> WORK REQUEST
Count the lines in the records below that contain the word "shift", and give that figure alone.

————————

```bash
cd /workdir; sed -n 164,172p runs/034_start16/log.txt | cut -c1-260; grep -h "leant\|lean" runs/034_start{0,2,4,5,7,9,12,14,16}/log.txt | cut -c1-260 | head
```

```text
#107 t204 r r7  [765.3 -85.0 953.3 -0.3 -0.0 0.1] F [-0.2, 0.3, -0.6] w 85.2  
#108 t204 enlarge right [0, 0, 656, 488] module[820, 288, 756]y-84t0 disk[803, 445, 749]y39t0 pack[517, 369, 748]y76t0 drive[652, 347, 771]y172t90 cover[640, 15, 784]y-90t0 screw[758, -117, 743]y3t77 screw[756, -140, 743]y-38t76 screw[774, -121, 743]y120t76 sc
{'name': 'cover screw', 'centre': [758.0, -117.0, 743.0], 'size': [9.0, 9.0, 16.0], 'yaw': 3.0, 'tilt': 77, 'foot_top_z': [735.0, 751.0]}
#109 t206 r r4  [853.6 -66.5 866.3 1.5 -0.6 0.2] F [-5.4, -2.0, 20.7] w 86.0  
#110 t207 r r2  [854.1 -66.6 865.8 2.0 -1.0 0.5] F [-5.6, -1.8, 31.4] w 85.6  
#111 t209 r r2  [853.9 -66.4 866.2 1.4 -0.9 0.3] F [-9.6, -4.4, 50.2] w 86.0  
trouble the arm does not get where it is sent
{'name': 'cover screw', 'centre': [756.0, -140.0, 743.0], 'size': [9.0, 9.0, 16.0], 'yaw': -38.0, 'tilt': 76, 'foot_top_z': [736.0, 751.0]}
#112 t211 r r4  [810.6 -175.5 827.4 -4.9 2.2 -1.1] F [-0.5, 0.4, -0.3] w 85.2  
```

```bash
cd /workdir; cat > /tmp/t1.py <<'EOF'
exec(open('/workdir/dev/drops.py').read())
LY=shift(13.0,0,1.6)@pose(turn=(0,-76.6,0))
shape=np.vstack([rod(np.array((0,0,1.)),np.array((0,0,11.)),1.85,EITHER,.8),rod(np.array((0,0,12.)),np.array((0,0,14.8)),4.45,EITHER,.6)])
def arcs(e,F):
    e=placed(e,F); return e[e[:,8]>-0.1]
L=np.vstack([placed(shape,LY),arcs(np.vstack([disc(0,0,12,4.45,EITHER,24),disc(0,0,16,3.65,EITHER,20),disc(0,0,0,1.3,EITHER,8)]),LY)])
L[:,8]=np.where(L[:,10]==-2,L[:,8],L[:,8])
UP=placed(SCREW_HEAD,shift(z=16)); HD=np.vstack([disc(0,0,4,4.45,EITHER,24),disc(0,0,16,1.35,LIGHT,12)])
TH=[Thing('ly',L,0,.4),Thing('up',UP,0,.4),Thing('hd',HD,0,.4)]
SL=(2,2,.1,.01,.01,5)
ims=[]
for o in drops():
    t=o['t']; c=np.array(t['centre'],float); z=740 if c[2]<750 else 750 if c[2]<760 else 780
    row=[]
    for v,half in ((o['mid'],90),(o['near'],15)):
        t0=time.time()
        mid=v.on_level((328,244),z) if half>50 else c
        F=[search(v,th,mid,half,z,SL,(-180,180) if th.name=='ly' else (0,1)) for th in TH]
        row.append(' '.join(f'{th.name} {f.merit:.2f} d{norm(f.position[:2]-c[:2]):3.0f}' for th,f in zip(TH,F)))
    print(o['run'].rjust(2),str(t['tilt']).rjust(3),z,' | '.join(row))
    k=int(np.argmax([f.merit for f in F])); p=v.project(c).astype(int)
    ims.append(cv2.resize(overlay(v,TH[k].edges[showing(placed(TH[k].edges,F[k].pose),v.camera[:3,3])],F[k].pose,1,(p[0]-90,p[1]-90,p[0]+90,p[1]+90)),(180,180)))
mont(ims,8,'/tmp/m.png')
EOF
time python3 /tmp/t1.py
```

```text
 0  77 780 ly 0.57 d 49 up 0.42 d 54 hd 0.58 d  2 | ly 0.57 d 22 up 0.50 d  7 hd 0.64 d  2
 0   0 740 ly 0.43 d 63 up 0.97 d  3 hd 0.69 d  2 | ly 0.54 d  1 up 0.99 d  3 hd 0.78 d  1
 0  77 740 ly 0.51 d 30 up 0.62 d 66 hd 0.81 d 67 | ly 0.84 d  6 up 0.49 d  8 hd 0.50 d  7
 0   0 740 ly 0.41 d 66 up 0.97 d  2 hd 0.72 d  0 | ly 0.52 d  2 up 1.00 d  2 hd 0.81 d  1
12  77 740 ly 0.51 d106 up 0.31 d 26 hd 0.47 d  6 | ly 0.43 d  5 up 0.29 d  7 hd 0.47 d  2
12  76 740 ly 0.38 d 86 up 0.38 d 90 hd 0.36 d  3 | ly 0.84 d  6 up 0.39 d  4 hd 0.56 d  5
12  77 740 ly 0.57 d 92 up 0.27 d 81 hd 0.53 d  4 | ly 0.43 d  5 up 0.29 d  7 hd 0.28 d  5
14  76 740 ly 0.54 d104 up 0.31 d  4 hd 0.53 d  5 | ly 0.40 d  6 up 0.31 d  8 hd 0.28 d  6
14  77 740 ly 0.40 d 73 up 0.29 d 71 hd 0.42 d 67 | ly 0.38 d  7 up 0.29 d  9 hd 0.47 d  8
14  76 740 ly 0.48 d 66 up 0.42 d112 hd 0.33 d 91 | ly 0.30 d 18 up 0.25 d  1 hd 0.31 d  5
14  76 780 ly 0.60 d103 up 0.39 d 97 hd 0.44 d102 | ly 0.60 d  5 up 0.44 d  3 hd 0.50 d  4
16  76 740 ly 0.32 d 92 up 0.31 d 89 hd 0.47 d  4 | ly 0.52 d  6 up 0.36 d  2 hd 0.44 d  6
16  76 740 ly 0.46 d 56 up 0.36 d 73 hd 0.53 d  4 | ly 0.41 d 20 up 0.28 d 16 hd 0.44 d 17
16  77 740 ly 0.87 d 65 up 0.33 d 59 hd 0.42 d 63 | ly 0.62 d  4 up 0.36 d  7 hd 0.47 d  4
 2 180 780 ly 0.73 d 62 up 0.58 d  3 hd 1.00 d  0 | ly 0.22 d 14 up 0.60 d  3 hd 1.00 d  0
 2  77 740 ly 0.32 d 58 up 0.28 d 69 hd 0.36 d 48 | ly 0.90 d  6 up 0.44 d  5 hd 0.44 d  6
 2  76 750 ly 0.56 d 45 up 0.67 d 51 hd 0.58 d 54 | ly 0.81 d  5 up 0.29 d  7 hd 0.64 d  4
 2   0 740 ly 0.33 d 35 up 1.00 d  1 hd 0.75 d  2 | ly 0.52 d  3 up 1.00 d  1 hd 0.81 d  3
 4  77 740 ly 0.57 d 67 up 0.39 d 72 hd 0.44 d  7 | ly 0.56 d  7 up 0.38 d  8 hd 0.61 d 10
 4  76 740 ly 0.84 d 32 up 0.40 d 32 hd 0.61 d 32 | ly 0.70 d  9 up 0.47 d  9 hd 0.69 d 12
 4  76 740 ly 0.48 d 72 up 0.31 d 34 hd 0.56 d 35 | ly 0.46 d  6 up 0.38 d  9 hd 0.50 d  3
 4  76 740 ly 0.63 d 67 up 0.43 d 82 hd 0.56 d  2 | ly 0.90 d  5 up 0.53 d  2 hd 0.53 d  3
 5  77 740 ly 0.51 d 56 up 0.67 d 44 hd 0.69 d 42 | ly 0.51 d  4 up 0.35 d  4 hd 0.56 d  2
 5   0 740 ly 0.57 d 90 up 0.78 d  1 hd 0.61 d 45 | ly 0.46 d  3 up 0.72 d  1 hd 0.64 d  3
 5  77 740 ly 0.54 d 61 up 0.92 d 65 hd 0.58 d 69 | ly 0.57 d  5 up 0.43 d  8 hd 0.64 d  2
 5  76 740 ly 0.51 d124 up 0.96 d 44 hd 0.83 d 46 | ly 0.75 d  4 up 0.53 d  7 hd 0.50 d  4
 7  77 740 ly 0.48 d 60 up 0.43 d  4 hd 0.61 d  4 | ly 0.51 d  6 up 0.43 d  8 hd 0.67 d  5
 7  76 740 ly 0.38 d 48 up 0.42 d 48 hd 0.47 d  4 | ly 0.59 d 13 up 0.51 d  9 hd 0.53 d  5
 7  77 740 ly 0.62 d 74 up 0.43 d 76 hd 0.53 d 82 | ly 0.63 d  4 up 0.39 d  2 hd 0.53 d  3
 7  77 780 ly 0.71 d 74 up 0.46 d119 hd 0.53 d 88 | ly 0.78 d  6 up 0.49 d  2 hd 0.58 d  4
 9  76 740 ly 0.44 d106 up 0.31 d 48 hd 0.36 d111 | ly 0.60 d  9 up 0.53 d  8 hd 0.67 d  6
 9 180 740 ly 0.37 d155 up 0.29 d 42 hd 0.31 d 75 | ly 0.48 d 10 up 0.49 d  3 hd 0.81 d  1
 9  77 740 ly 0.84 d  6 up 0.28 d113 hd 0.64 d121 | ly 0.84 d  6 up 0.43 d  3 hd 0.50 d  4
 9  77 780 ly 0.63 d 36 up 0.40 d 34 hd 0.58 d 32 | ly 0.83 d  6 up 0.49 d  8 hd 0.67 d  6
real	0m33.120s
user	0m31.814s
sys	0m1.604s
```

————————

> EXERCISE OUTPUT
2